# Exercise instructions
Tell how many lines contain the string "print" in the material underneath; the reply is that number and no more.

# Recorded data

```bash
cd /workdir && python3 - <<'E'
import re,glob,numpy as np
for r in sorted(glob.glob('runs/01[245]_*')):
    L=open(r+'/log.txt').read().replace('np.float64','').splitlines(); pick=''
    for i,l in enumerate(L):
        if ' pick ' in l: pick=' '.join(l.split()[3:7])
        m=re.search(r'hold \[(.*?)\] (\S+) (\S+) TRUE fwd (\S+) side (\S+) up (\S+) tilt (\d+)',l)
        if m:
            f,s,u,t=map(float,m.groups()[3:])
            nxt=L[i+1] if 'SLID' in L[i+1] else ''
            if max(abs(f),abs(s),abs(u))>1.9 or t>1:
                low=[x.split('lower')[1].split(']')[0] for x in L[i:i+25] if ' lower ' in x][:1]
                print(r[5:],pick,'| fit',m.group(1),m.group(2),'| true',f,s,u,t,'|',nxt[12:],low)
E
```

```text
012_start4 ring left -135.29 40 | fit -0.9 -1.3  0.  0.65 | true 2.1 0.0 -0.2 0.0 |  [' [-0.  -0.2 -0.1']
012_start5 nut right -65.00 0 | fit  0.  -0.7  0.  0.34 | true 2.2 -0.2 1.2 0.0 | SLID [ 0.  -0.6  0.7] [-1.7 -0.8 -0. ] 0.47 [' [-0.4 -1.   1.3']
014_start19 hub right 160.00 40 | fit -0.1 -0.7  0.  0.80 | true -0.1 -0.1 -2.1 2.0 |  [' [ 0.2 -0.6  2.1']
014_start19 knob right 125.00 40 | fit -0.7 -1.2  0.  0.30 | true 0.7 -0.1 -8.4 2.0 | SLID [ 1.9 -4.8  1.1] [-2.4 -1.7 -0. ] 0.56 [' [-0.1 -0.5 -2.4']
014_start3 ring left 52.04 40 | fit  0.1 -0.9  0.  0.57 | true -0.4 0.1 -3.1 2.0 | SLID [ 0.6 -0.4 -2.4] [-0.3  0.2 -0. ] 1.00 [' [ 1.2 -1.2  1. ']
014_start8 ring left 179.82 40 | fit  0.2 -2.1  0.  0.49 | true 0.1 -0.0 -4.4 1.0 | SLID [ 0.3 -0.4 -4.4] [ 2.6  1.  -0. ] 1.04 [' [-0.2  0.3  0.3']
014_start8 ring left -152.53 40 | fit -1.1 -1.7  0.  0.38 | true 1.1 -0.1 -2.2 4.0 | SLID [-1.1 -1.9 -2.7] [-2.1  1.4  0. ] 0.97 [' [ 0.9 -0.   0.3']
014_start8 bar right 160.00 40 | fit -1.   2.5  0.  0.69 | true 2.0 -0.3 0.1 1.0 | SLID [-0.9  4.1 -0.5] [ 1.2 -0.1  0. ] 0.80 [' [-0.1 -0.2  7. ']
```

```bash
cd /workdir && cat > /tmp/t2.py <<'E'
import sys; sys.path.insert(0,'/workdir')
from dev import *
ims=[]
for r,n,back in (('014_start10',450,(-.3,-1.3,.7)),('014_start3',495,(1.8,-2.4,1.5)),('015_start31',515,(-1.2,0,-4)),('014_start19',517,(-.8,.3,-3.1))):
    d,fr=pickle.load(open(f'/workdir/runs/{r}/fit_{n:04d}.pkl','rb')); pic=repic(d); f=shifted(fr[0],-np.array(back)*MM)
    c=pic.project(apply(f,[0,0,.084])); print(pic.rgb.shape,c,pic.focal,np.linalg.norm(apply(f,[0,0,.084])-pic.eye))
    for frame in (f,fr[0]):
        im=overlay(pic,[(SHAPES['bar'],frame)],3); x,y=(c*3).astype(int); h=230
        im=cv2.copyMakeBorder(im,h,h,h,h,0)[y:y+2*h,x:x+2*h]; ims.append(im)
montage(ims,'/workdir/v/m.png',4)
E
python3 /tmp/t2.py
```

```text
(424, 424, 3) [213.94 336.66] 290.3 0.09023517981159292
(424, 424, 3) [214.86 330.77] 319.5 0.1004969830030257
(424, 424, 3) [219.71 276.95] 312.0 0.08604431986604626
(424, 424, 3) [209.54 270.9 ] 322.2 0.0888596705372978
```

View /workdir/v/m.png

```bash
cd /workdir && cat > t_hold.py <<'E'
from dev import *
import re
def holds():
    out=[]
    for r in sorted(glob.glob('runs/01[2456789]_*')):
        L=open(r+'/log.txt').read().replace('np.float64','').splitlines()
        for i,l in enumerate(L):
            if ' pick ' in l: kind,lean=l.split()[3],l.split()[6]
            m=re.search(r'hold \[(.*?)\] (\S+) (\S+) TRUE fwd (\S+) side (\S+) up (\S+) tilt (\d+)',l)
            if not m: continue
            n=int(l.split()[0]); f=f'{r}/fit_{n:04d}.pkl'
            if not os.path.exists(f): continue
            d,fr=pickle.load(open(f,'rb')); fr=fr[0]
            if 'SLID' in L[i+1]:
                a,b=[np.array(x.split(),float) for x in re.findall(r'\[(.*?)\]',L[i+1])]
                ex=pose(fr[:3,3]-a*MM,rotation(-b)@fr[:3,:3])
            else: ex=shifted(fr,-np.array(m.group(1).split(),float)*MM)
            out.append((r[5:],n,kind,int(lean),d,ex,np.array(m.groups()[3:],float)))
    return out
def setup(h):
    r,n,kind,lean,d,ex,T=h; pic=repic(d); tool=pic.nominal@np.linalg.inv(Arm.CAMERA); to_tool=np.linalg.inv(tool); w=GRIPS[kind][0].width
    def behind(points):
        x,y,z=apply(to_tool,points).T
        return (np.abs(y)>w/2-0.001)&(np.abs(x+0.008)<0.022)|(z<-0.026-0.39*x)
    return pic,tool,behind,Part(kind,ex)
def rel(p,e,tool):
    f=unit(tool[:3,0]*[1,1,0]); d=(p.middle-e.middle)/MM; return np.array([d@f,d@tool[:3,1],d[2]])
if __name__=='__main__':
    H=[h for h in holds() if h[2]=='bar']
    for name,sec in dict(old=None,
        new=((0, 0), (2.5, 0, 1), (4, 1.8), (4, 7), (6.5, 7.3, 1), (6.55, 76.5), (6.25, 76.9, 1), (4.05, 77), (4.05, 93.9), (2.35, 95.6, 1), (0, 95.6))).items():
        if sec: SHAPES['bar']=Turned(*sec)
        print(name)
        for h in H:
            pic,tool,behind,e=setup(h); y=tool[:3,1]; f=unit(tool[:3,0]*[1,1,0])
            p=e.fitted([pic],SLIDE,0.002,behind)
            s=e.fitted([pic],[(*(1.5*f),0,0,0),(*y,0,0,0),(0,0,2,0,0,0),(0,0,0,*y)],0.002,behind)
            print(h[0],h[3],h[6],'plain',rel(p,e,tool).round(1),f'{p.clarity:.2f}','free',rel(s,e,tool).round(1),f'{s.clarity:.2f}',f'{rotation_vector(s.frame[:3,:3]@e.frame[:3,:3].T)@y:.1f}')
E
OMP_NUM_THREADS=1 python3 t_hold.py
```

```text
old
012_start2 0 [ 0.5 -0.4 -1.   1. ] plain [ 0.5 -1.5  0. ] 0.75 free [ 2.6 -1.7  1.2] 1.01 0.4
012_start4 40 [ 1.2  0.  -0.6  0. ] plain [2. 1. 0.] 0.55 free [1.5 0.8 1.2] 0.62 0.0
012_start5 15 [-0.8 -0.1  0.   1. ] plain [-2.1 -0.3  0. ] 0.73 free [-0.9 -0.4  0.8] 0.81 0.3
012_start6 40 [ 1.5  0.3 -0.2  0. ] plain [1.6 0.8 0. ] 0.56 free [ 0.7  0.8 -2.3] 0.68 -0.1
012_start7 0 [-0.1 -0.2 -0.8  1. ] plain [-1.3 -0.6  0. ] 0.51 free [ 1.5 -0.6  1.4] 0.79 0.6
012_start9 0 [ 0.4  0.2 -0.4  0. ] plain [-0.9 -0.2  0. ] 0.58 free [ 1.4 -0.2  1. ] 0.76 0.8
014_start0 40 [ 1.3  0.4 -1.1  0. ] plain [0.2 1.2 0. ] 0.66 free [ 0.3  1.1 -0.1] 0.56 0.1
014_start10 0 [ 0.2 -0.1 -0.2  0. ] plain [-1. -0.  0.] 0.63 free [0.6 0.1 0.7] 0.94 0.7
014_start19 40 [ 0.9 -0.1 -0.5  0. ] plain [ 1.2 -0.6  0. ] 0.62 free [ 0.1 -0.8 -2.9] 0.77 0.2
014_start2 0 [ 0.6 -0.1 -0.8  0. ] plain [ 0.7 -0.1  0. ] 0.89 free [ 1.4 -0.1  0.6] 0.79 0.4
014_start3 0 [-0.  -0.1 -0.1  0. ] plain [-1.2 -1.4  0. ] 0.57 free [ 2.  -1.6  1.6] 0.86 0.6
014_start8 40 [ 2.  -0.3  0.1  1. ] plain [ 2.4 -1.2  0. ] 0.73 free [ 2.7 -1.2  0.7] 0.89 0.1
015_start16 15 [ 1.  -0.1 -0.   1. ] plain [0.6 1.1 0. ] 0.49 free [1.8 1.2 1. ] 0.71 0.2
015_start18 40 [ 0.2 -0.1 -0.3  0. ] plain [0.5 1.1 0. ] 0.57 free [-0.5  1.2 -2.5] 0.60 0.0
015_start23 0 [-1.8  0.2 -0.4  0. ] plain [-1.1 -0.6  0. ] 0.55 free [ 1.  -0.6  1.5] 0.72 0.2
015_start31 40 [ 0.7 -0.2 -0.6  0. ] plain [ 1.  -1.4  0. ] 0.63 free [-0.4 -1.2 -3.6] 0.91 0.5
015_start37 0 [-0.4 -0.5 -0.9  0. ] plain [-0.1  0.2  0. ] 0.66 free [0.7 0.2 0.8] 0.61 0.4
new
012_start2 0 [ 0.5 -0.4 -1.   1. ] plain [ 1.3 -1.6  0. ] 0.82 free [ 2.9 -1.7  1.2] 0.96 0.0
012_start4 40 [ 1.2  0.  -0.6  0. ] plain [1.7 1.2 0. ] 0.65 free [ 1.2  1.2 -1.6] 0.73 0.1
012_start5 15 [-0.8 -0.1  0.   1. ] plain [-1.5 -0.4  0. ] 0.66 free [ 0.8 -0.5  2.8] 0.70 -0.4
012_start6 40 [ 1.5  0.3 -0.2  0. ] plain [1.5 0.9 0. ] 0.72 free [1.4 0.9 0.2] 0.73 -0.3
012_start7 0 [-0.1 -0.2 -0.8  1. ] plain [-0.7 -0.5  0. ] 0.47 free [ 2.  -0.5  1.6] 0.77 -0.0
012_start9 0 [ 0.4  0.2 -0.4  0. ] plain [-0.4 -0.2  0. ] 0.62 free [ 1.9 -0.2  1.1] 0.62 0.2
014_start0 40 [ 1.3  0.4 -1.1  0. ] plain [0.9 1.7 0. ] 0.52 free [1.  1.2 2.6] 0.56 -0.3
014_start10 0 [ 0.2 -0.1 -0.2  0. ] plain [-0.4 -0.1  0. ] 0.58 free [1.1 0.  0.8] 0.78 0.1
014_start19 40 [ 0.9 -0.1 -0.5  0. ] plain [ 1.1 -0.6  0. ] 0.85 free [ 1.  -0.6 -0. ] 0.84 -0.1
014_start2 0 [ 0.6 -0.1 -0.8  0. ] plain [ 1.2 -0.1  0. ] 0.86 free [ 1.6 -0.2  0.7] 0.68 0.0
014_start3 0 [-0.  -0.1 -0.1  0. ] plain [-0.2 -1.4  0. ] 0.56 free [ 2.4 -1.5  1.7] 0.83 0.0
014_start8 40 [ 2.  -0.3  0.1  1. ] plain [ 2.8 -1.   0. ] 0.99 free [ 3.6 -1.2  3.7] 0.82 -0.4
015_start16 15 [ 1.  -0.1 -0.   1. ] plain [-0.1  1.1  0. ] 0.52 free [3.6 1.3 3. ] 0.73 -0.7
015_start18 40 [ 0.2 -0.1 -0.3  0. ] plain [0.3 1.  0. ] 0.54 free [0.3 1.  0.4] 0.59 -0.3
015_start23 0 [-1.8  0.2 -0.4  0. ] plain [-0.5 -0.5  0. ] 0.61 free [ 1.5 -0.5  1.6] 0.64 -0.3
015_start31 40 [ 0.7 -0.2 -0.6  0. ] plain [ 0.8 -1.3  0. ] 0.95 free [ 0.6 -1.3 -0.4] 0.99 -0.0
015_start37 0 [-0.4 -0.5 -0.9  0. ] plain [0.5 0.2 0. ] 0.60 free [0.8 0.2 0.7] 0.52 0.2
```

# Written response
4